Bien plus : elles m'aideraient à le faire.
Elles participeraient ainsi, à leur manière, à ce rituel. Un rituel que j'étais prêt à partager.
Il ne s'agit pas seulement de faire flamber Monsieur Carnaval quand les festivités sont finies. Le feu
a la réputation de purifier. C'est aussi un symbole de vie, d'ardeur. J'ai plutôt vécu ce petit bûcher comme
une extermination, une destruction complète. Réduire quelque chose en cendres, c'est s'assurer que rien, vraiment rien, n'en restera.

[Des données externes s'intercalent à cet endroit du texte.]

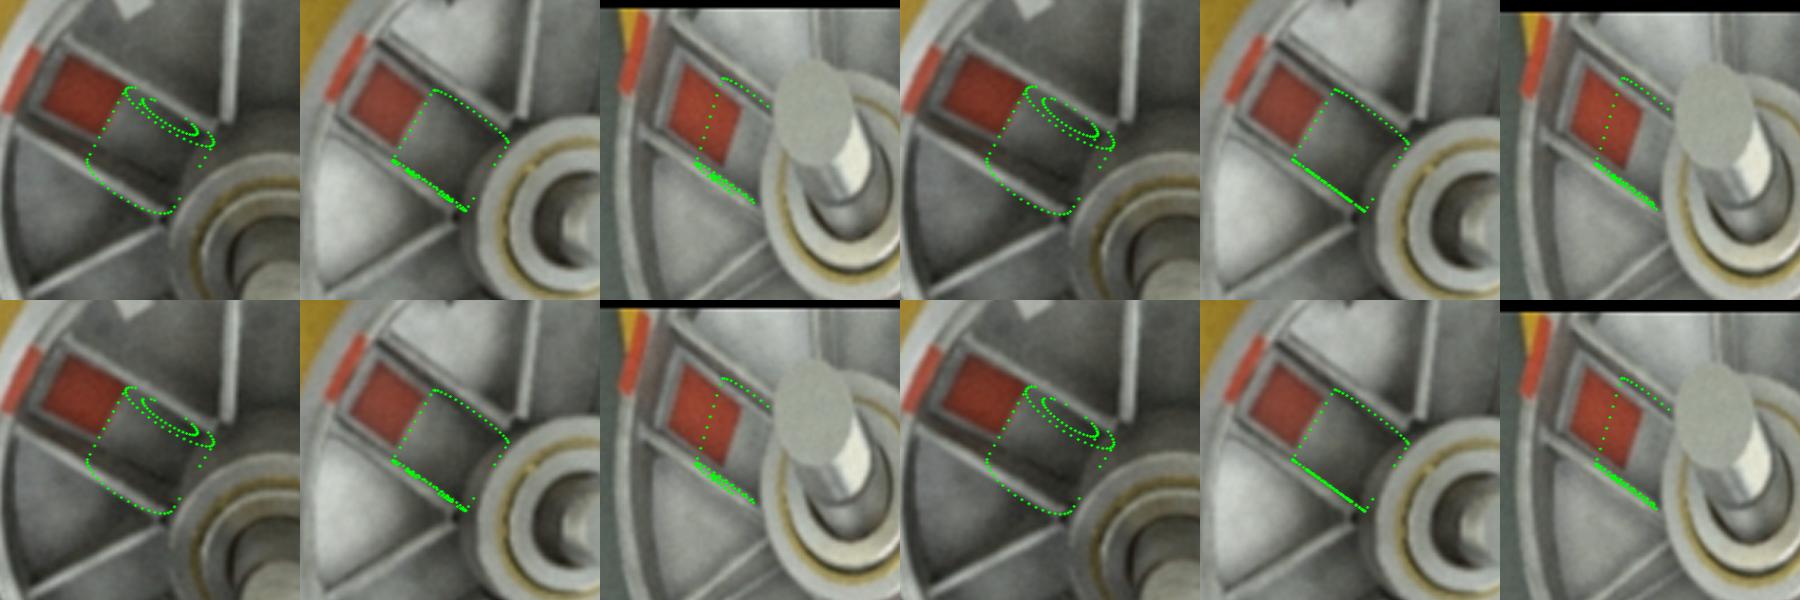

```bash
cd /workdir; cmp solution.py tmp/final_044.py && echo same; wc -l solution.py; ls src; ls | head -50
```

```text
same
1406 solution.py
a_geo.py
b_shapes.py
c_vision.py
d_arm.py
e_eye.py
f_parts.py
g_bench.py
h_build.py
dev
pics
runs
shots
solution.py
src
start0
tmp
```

Nous avons attendu la nuit et l'après-dîner pour mettre
le plan à exécution. Un endroit sur le vieux port a été choisi. Bien au milieu de la petite plage. Un peu au vu et au su
de qui passerait par là. Bah ! le quartier est calme,
et ils doivent bien être habitués, depuis les siècles,
les millénaires, que cela se fait !
Nuit noire. Seuls quelques réverbères diffusent un halo
de lumière. Le vieux t-shirt gris usé, le pantalon déformé
par toutes ces enjambées, posés sur du papier
et un peu de varech résistent un temps. Le feu a du mal
à prendre et moi j'ai du mal à persister. Sentiment mitigé...au-delà de ces oripeaux, j'ai l'impression d'immoler quelque chose d'autre. Autour des flammes et autour
de nous on aperçoit les insectes rampants sortis du sable
qui grouillent sur nos pieds nus. Finalement tout
se consume dans une fumée noirâtre.
Cette nuit-là j'ai fait le songe que je ne pouvais pas être tranquille, quelqu'un était toujours là, devant moi,
à me surveiller. Pas tout à fait un cauchemar, vraiment
pas un doux rêve.
Le lendemain, j'ai regardé attentivement le lieu du sacrifice : Est-ce la marée ? Est-ce le vent de la nuit
qui a tout emporté ?
Je n'ai retrouvé aucune trace.
Il paraît qu'il faut attendre 6 mois pour savoir
à quoi ressemble l'homme nouveau.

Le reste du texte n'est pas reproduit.